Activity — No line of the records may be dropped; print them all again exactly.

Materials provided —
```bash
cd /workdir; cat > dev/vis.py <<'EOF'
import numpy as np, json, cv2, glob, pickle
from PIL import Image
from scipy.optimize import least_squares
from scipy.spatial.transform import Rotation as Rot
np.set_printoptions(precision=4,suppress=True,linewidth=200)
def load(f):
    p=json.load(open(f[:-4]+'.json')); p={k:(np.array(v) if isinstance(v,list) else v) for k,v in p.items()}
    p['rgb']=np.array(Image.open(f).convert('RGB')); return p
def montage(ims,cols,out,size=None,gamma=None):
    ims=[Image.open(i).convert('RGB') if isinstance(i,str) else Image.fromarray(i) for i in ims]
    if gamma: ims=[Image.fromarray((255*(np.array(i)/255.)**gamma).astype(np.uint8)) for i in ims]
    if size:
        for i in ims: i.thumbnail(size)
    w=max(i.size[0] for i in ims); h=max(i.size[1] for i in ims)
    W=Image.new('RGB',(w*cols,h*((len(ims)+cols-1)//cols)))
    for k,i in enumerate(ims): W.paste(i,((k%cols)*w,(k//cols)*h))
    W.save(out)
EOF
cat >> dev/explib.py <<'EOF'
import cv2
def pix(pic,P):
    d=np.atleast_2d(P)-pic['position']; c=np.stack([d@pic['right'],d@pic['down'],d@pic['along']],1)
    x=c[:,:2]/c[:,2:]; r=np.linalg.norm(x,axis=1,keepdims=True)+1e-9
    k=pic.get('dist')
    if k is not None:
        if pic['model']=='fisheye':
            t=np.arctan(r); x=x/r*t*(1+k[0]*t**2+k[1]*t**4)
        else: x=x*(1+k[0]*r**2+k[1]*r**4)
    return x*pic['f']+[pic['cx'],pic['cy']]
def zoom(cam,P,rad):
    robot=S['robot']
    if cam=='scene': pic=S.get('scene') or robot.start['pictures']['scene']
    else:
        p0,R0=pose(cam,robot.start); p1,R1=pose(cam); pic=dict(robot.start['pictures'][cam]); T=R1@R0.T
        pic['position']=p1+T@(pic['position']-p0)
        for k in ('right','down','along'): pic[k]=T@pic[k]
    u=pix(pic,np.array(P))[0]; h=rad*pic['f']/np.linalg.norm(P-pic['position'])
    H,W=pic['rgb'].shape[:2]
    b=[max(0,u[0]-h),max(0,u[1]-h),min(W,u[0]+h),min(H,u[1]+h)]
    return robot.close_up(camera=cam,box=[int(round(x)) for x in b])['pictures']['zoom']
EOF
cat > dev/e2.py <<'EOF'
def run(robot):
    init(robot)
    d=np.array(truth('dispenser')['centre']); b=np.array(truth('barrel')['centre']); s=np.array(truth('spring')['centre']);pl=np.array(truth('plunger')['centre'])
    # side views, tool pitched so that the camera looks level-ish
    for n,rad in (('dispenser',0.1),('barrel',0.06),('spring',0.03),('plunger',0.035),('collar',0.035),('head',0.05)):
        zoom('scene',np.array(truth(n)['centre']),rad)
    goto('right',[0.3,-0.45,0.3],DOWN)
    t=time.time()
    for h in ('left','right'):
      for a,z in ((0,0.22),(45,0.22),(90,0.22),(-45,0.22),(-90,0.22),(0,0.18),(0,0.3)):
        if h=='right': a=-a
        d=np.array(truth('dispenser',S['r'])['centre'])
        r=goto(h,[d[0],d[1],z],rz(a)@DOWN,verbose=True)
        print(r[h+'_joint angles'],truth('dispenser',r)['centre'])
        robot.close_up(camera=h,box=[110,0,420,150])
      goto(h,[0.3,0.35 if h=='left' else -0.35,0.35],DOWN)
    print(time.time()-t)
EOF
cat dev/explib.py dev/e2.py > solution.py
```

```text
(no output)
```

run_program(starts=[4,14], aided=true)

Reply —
```bash
cd /workdir; cat > dev/vis.py <<'EOF'
import numpy as np, json, cv2, glob, pickle
from PIL import Image
from scipy.optimize import least_squares
from scipy.spatial.transform import Rotation as Rot
np.set_printoptions(precision=4,suppress=True,linewidth=200)
def load(f):
    p=json.load(open(f[:-4]+'.json')); p={k:(np.array(v) if isinstance(v,list) else v) for k,v in p.items()}
    p['rgb']=np.array(Image.open(f).convert('RGB')); return p
def montage(ims,cols,out,size=None,gamma=None):
    ims=[Image.open(i).convert('RGB') if isinstance(i,str) else Image.fromarray(i) for i in ims]
    if gamma: ims=[Image.fromarray((255*(np.array(i)/255.)**gamma).astype(np.uint8)) for i in ims]
    if size:
        for i in ims: i.thumbnail(size)
    w=max(i.size[0] for i in ims); h=max(i.size[1] for i in ims)
    W=Image.new('RGB',(w*cols,h*((len(ims)+cols-1)//cols)))
    for k,i in enumerate(ims): W.paste(i,((k%cols)*w,(k//cols)*h))
    W.save(out)
EOF
cat >> dev/explib.py <<'EOF'
import cv2
def pix(pic,P):
    d=np.atleast_2d(P)-pic['position']; c=np.stack([d@pic['right'],d@pic['down'],d@pic['along']],1)
    x=c[:,:2]/c[:,2:]; r=np.linalg.norm(x,axis=1,keepdims=True)+1e-9
    k=pic.get('dist')
    if k is not None:
        if pic['model']=='fisheye':
            t=np.arctan(r); x=x/r*t*(1+k[0]*t**2+k[1]*t**4)
        else: x=x*(1+k[0]*r**2+k[1]*r**4)
    return x*pic['f']+[pic['cx'],pic['cy']]
def zoom(cam,P,rad):
    robot=S['robot']
    if cam=='scene': pic=S.get('scene') or robot.start['pictures']['scene']
    else:
        p0,R0=pose(cam,robot.start); p1,R1=pose(cam); pic=dict(robot.start['pictures'][cam]); T=R1@R0.T
        pic['position']=p1+T@(pic['position']-p0)
        for k in ('right','down','along'): pic[k]=T@pic[k]
    u=pix(pic,np.array(P))[0]; h=rad*pic['f']/np.linalg.norm(P-pic['position'])
    H,W=pic['rgb'].shape[:2]
    b=[max(0,u[0]-h),max(0,u[1]-h),min(W,u[0]+h),min(H,u[1]+h)]
    return robot.close_up(camera=cam,box=[int(round(x)) for x in b])['pictures']['zoom']
EOF
cat > dev/e2.py <<'EOF'
def run(robot):
    init(robot)
    d=np.array(truth('dispenser')['centre']); b=np.array(truth('barrel')['centre']); s=np.array(truth('spring')['centre']);pl=np.array(truth('plunger')['centre'])
    # side views, tool pitched so that the camera looks level-ish
    for n,rad in (('dispenser',0.1),('barrel',0.06),('spring',0.03),('plunger',0.035),('collar',0.035),('head',0.05)):
        zoom('scene',np.array(truth(n)['centre']),rad)
    goto('right',[0.3,-0.45,0.3],DOWN)
    t=time.time()
    for h in ('left','right'):
      for a,z in ((0,0.22),(45,0.22),(90,0.22),(-45,0.22),(-90,0.22),(0,0.18),(0,0.3)):
        if h=='right': a=-a
        d=np.array(truth('dispenser',S['r'])['centre'])
        r=goto(h,[d[0],d[1],z],rz(a)@DOWN,verbose=True)
        print(r[h+'_joint angles'],truth('dispenser',r)['centre'])
        robot.close_up(camera=h,box=[110,0,420,150])
      goto(h,[0.3,0.35 if h=='left' else -0.35,0.35],DOWN)
    print(time.time()-t)
EOF
cat dev/explib.py dev/e2.py > solution.py
```

```text
(no output)
```

run_program(starts=[4,14], aided=true)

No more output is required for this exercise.